Die Industrialisierung der ökologischen Landwirtschaft und ihre Auslagerung ziehen vor allem die Transparenz in Mitleidenschaft: lange Wege, Ackerland in ärmeren Weltregionen und komplexere Lieferketten sind schwer zu kontrollieren. So kommt es auch in der heilen Bio-Welt zu Betrugsfällen und Skandalen. Hinzu kommt, dass die Menge an Bio-Siegeln kaum zu durchschauen ist: „Bio-Siegel garantieren die ökologische Produktion von Lebensmitteln und anderen Produkten. Dabei dürfen beispielsweise weder Gentechnik noch chemische Pflanzenschutzmittel zum Einsatz kommen. Die Anforderungen der Siegel unterscheiden sich allerdings zum Teil erheblich. Besonders streng sind Demeter, Naturland und Bioland.“ (Handelsblatt: Gut statt Geiz)
Ein anderer bedeutsamer Einwand ist die Treibhausemission des Agrarlebensmittelsektors im Allgemeinen, der rund 30 % der weltweit verfügbaren Energie verbraucht – 70 % davon bei der Weiterverarbeitung. Zu einem gewissen Anteil ist auch die ökologische Landwirtschaft daran beteiligt. Nach einer Studie im Fachmagazin „Nature Communications“ sinken bei biologischem Anbau zwar die Emissionen an Treibhausgasen, doch leider auch die Erträge. Bei unveränderten Ernährungsgewohnheiten fehlten dann rund 40 % der Nahrungsmittel.
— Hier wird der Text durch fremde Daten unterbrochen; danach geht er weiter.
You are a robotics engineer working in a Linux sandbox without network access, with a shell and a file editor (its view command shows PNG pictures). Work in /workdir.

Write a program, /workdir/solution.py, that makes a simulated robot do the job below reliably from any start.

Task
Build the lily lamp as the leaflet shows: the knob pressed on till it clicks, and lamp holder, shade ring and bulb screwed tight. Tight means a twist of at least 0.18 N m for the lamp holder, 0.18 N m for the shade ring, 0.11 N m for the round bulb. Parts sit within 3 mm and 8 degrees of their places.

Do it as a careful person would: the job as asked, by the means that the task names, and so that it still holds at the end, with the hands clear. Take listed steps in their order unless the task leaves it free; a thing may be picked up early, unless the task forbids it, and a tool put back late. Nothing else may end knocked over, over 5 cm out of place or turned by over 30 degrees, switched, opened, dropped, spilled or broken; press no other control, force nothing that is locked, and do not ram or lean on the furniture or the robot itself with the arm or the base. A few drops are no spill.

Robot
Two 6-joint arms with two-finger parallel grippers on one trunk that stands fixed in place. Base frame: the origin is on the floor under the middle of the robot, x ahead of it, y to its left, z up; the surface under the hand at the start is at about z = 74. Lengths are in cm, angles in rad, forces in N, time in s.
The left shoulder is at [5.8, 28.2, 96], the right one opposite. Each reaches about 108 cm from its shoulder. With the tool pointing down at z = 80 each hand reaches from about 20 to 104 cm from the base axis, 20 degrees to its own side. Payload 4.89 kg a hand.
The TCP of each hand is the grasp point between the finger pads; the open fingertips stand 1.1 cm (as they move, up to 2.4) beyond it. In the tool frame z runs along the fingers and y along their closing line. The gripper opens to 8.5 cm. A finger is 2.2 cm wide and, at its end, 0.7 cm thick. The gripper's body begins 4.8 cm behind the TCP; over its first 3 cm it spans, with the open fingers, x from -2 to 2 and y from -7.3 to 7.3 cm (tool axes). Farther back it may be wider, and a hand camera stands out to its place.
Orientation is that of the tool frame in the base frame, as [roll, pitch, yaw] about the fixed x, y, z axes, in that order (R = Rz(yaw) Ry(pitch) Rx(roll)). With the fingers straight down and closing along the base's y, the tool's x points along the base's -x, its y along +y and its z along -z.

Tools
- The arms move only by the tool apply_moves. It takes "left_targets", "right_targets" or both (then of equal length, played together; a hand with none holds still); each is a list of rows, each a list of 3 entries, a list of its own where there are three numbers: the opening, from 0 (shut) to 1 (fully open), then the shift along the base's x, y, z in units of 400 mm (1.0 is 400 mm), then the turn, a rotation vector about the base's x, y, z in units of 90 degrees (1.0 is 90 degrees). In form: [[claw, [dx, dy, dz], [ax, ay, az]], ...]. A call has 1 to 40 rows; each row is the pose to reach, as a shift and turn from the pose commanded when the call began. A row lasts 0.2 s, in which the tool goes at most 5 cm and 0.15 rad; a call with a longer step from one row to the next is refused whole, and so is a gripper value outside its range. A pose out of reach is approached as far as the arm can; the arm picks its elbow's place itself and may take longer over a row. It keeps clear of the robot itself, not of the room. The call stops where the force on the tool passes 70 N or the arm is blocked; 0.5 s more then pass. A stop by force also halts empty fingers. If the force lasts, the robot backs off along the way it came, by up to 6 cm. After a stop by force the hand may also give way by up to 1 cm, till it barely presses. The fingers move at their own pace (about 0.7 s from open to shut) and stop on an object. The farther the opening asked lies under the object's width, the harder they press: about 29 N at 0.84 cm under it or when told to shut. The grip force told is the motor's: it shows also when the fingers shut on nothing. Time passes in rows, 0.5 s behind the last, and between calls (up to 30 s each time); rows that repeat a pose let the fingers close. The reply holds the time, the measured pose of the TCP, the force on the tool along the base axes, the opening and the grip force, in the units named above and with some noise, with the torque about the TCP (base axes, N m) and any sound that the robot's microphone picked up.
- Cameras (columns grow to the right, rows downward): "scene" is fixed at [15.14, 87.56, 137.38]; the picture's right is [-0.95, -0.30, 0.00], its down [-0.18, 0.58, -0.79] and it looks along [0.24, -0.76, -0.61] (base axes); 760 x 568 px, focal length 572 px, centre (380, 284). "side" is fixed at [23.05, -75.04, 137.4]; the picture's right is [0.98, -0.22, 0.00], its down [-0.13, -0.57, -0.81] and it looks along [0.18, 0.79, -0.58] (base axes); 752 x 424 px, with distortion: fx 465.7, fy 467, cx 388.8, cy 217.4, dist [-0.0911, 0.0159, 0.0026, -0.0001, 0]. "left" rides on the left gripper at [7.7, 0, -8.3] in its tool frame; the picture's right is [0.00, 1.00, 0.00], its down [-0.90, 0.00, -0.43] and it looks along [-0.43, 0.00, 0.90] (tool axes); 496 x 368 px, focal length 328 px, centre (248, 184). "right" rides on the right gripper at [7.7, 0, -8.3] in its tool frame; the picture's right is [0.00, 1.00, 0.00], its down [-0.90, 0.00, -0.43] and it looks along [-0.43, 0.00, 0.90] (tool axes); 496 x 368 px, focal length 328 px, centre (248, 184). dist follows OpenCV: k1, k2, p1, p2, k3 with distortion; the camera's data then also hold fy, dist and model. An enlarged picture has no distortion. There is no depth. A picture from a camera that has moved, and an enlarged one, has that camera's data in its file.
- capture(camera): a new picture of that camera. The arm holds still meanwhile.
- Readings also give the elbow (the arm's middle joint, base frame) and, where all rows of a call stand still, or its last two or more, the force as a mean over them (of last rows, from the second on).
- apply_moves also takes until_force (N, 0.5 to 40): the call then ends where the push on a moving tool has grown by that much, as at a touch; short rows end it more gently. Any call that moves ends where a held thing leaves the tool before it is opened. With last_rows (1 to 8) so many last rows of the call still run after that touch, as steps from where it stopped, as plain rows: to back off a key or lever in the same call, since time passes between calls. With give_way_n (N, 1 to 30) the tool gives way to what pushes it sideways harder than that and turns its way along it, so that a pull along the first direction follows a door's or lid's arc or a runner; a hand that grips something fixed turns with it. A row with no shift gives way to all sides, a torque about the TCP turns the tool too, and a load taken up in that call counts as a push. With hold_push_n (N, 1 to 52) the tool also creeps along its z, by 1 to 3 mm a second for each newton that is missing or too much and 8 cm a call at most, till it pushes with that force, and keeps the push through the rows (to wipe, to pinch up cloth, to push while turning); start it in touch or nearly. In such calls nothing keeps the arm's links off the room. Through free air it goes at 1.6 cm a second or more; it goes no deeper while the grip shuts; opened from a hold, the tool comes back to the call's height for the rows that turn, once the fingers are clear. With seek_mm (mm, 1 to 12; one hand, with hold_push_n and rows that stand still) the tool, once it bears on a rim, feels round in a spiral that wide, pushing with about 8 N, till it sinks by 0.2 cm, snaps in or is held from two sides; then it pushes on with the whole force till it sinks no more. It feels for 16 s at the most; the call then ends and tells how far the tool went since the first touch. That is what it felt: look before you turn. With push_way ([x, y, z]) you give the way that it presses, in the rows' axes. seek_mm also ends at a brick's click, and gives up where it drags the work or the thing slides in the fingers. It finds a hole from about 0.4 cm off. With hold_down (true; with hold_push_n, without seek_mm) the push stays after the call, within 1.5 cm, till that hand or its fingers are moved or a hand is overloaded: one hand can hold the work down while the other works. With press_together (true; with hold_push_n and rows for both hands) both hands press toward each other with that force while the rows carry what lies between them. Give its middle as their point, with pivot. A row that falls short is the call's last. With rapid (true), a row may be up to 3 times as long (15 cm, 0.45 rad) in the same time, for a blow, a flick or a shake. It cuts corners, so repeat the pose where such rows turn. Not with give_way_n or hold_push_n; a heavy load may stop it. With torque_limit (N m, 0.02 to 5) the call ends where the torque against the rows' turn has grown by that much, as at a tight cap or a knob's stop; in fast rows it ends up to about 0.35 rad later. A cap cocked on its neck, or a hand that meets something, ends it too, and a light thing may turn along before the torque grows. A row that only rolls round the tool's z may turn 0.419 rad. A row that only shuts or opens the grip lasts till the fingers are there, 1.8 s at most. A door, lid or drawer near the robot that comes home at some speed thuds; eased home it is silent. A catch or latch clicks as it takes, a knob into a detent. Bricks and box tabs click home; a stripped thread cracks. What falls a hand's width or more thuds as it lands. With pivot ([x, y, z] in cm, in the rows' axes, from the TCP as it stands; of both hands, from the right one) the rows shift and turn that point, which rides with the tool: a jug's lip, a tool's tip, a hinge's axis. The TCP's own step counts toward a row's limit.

Das bedeutet, dass die Ackerfläche vergrößert werden müsste, um die gleiche Ertragsmenge zu gewährleisten, wobei es fraglich ist, ob das angesichts des verfügbaren Überangebots und der Verschwendung von Lebensmitteln überhaupt notwendig ist.
Die Verbraucherinnen und Verbraucher können den Klimaschutz jedoch auf eine ganz andere Weise unterstützen: Würden die Lebensmittelabfälle halbiert, könnten sich die deutschen Treibhausgas-Emissionen von 2015 um rund 9,5 % reduzieren. Allein der Kauf von Bio-Produkten wird also den Klimawandel kaum aufhalten, wenn nicht eine Änderung unserer Ess- und Lebensgewohnheiten damit einhergehen.